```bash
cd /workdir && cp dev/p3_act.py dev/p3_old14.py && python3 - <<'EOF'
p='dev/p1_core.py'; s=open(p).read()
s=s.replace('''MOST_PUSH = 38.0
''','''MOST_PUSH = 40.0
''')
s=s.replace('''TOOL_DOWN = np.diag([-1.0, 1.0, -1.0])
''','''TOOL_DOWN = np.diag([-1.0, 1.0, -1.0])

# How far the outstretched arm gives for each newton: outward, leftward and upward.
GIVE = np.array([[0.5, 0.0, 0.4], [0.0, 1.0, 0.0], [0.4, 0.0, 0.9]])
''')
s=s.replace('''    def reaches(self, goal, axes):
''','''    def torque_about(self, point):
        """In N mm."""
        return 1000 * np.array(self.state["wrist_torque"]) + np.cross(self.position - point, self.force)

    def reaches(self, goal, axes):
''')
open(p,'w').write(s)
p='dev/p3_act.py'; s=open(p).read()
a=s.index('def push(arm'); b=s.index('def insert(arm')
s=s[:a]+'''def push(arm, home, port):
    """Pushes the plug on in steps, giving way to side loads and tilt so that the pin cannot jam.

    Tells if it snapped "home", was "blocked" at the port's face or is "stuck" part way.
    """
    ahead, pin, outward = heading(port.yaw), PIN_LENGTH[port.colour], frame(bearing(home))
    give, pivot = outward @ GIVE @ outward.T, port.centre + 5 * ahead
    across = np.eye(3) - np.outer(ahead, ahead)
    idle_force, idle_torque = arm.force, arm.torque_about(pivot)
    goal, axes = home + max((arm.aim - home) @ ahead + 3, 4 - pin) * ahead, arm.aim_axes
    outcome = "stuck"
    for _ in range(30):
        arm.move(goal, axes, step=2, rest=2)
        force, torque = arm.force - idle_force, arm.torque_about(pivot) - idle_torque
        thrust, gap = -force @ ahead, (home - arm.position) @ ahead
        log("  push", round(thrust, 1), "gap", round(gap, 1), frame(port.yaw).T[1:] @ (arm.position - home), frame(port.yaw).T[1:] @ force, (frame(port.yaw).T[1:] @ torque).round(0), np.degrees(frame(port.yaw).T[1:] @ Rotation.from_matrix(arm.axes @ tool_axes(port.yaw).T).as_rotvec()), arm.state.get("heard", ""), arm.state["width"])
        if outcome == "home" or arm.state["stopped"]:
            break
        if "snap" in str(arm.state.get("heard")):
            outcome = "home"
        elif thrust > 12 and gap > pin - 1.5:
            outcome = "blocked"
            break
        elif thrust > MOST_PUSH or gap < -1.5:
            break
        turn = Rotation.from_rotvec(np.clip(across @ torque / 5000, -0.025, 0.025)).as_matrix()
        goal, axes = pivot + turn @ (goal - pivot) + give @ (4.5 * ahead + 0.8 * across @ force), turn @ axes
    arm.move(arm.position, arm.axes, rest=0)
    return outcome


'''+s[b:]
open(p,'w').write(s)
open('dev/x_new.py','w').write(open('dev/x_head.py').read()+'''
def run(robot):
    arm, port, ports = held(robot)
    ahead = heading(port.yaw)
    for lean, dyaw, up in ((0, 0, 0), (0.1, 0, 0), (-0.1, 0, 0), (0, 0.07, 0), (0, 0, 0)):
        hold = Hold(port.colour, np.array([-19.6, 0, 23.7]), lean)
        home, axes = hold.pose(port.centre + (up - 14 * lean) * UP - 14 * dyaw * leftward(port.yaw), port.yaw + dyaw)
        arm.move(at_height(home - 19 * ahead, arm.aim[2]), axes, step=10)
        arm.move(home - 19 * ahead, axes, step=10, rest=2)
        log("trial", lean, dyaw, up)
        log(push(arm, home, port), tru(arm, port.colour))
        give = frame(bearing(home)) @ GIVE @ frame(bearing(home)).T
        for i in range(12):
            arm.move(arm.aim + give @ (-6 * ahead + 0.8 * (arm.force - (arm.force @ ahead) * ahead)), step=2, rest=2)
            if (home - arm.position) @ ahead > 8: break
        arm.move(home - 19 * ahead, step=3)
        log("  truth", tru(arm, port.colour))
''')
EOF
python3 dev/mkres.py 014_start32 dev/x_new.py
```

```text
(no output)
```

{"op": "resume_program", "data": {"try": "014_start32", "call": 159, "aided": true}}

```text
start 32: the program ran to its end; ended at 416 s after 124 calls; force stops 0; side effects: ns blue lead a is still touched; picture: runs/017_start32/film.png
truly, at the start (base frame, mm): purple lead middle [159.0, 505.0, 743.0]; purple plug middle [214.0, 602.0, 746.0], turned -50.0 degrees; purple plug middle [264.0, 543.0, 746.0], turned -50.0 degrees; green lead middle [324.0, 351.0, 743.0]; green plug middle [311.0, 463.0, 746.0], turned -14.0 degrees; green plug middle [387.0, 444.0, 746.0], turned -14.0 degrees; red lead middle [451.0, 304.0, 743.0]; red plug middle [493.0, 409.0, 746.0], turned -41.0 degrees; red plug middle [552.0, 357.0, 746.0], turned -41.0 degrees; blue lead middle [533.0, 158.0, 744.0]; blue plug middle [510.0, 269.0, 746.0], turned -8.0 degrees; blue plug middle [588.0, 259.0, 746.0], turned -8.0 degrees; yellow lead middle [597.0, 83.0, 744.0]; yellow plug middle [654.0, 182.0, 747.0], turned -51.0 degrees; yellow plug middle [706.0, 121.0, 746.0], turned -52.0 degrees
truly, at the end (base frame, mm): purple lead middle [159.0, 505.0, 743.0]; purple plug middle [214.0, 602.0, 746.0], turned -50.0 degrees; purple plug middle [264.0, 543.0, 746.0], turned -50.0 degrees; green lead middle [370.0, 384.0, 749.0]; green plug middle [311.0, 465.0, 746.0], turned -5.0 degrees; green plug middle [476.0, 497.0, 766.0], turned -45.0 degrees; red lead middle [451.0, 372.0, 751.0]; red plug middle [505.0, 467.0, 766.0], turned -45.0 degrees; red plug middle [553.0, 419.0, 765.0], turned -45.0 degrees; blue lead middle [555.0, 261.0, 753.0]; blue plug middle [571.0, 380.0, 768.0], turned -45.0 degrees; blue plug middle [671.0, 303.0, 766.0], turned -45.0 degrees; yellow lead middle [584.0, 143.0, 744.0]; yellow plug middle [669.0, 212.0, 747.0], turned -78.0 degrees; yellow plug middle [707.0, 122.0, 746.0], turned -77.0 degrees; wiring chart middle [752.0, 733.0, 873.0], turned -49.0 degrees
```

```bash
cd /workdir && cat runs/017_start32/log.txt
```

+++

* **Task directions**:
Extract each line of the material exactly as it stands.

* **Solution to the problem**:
```bash
cd /workdir && cp dev/p3_act.py dev/p3_old14.py && python3 - <<'EOF'
p='dev/p1_core.py'; s=open(p).read()
s=s.replace('''MOST_PUSH = 38.0
''','''MOST_PUSH = 40.0
''')
s=s.replace('''TOOL_DOWN = np.diag([-1.0, 1.0, -1.0])
''','''TOOL_DOWN = np.diag([-1.0, 1.0, -1.0])

# How far the outstretched arm gives for each newton: outward, leftward and upward.
GIVE = np.array([[0.5, 0.0, 0.4], [0.0, 1.0, 0.0], [0.4, 0.0, 0.9]])
''')
s=s.replace('''    def reaches(self, goal, axes):
''','''    def torque_about(self, point):
        """In N mm."""
        return 1000 * np.array(self.state["wrist_torque"]) + np.cross(self.position - point, self.force)

    def reaches(self, goal, axes):
''')
open(p,'w').write(s)
p='dev/p3_act.py'; s=open(p).read()
a=s.index('def push(arm'); b=s.index('def insert(arm')
s=s[:a]+'''def push(arm, home, port):
    """Pushes the plug on in steps, giving way to side loads and tilt so that the pin cannot jam.

    Tells if it snapped "home", was "blocked" at the port's face or is "stuck" part way.
    """
    ahead, pin, outward = heading(port.yaw), PIN_LENGTH[port.colour], frame(bearing(home))
    give, pivot = outward @ GIVE @ outward.T, port.centre + 5 * ahead
    across = np.eye(3) - np.outer(ahead, ahead)
    idle_force, idle_torque = arm.force, arm.torque_about(pivot)
    goal, axes = home + max((arm.aim - home) @ ahead + 3, 4 - pin) * ahead, arm.aim_axes
    outcome = "stuck"
    for _ in range(30):
        arm.move(goal, axes, step=2, rest=2)
        force, torque = arm.force - idle_force, arm.torque_about(pivot) - idle_torque
        thrust, gap = -force @ ahead, (home - arm.position) @ ahead
        log("  push", round(thrust, 1), "gap", round(gap, 1), frame(port.yaw).T[1:] @ (arm.position - home), frame(port.yaw).T[1:] @ force, (frame(port.yaw).T[1:] @ torque).round(0), np.degrees(frame(port.yaw).T[1:] @ Rotation.from_matrix(arm.axes @ tool_axes(port.yaw).T).as_rotvec()), arm.state.get("heard", ""), arm.state["width"])
        if outcome == "home" or arm.state["stopped"]:
            break
        if "snap" in str(arm.state.get("heard")):
            outcome = "home"
        elif thrust > 12 and gap > pin - 1.5:
            outcome = "blocked"
            break
        elif thrust > MOST_PUSH or gap < -1.5:
            break
        turn = Rotation.from_rotvec(np.clip(across @ torque / 5000, -0.025, 0.025)).as_matrix()
        goal, axes = pivot + turn @ (goal - pivot) + give @ (4.5 * ahead + 0.8 * across @ force), turn @ axes
    arm.move(arm.position, arm.axes, rest=0)
    return outcome


'''+s[b:]
open(p,'w').write(s)
open('dev/x_new.py','w').write(open('dev/x_head.py').read()+'''
def run(robot):
    arm, port, ports = held(robot)
    ahead = heading(port.yaw)
    for lean, dyaw, up in ((0, 0, 0), (0.1, 0, 0), (-0.1, 0, 0), (0, 0.07, 0), (0, 0, 0)):
        hold = Hold(port.colour, np.array([-19.6, 0, 23.7]), lean)
        home, axes = hold.pose(port.centre + (up - 14 * lean) * UP - 14 * dyaw * leftward(port.yaw), port.yaw + dyaw)
        arm.move(at_height(home - 19 * ahead, arm.aim[2]), axes, step=10)
        arm.move(home - 19 * ahead, axes, step=10, rest=2)
        log("trial", lean, dyaw, up)
        log(push(arm, home, port), tru(arm, port.colour))
        give = frame(bearing(home)) @ GIVE @ frame(bearing(home)).T
        for i in range(12):
            arm.move(arm.aim + give @ (-6 * ahead + 0.8 * (arm.force - (arm.force @ ahead) * ahead)), step=2, rest=2)
            if (home - arm.position) @ ahead > 8: break
        arm.move(home - 19 * ahead, step=3)
        log("  truth", tru(arm, port.colour))
''')
EOF
python3 dev/mkres.py 014_start32 dev/x_new.py
```

```text
(no output)
```

{"op": "resume_program", "data": {"try": "014_start32", "call": 159, "aided": true}}

```text
start 32: the program ran to its end; ended at 416 s after 124 calls; force stops 0; side effects: ns blue lead a is still touched; picture: runs/017_start32/film.png
truly, at the start (base frame, mm): purple lead middle [159.0, 505.0, 743.0]; purple plug middle [214.0, 602.0, 746.0], turned -50.0 degrees; purple plug middle [264.0, 543.0, 746.0], turned -50.0 degrees; green lead middle [324.0, 351.0, 743.0]; green plug middle [311.0, 463.0, 746.0], turned -14.0 degrees; green plug middle [387.0, 444.0, 746.0], turned -14.0 degrees; red lead middle [451.0, 304.0, 743.0]; red plug middle [493.0, 409.0, 746.0], turned -41.0 degrees; red plug middle [552.0, 357.0, 746.0], turned -41.0 degrees; blue lead middle [533.0, 158.0, 744.0]; blue plug middle [510.0, 269.0, 746.0], turned -8.0 degrees; blue plug middle [588.0, 259.0, 746.0], turned -8.0 degrees; yellow lead middle [597.0, 83.0, 744.0]; yellow plug middle [654.0, 182.0, 747.0], turned -51.0 degrees; yellow plug middle [706.0, 121.0, 746.0], turned -52.0 degrees
truly, at the end (base frame, mm): purple lead middle [159.0, 505.0, 743.0]; purple plug middle [214.0, 602.0, 746.0], turned -50.0 degrees; purple plug middle [264.0, 543.0, 746.0], turned -50.0 degrees; green lead middle [370.0, 384.0, 749.0]; green plug middle [311.0, 465.0, 746.0], turned -5.0 degrees; green plug middle [476.0, 497.0, 766.0], turned -45.0 degrees; red lead middle [451.0, 372.0, 751.0]; red plug middle [505.0, 467.0, 766.0], turned -45.0 degrees; red plug middle [553.0, 419.0, 765.0], turned -45.0 degrees; blue lead middle [555.0, 261.0, 753.0]; blue plug middle [571.0, 380.0, 768.0], turned -45.0 degrees; blue plug middle [671.0, 303.0, 766.0], turned -45.0 degrees; yellow lead middle [584.0, 143.0, 744.0]; yellow plug middle [669.0, 212.0, 747.0], turned -78.0 degrees; yellow plug middle [707.0, 122.0, 746.0], turned -77.0 degrees; wiring chart middle [752.0, 733.0, 873.0], turned -49.0 degrees
```

```bash
cd /workdir && cat runs/017_start32/log.txt
```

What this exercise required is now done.